Our results suggest that inferring the consequences of penetrating injury can be formalized as a classification task. There are benefits in using OWL as a representation language. OWL is an emerging standard, and reasoning applications can take advantage of highperformance classifiers such as Racer. OWL ontologies contain both a declarative model of the domain knowledge as well as explicit class definitions, properties, and axioms that specify the knowledge used in the classification task. Since all knowledge needed for reasoning is in the ontology, the application code can be reused among different reasoning tasks without modification.

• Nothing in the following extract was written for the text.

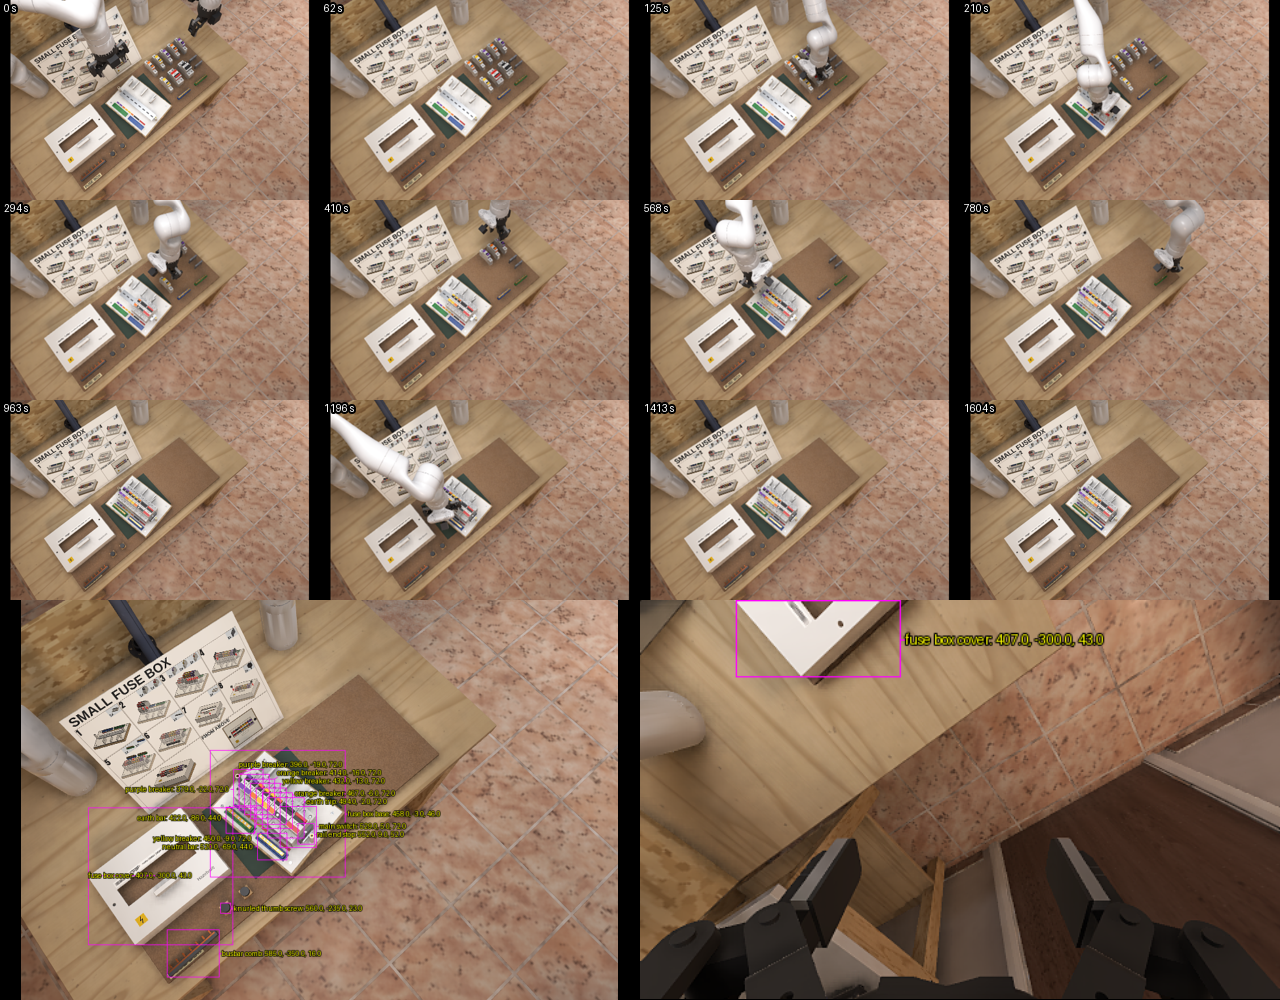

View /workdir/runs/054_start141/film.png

In addition, we were able to model our reasoning tasks in OWL simply by adding a few new classes and axioms to the base OWL ontology—we did not need to develop specialized reasoning tools.
In creating our two reasoning applications, we translated a subset of the FMA (stored as a frame representation in Protégé) into OWL. The initial part of this translation is simply a matter of changing syntax of the knowledge representation; however, there is also a change in semantics because of the open-world assumption in OWL. Thus, we also needed to add additional class restrictions such as closure axioms, to deal with the change in semantics.
We found that separating the reasoning problem into two discrete tasks was helpful, because we could divide the larger problem into smaller modular components and work on them separately. In the future, we could combine the two OWL ontologies into a single ontology, particularly since both ontologies share the same base ontology. This modular approach to OWL ontology representation and reasoning service development could also be useful in tackling larger reasoning applications.
Our current reasoning applications can infer cardiac ischemic damage and propagated injuries given a list of damaged anatomic structures (Figure 5 and Figure 4). This reasoning is limited since it focuses only on the region of the heart. However, our work demonstrates the principles of an approach that we believe can be generalized to the remainder of the torso. Another limitation of our methodology is that reasoning is deterministic, yet predicting injuries is clearly a task fraught with uncertainties. Symbolic reasoning approaches such as description logics constrain us to deterministic classification results.
In conclusion, we have demonstrated benefits of OWL as a representation language for reasoning in an intelligent biomedical application. It may be helpful in other reasoning applications and could improve the ability to share and reuse domain and reasoning knowledge among reasoning applications.
Acknowledgments
This work was supported by a contract from DARPA, executed by the U.S. Army Medical Research and Materiel Command/TATRC Cooperative Agreement, Contract W81XWH-04-2-0012. This work was also supported by the Protégé resource, under grant LM007885 from the U.S. National Library of Medicine.
Footnotes
Hereafter, we will be referring to OWL-DL when using the term “OWL.”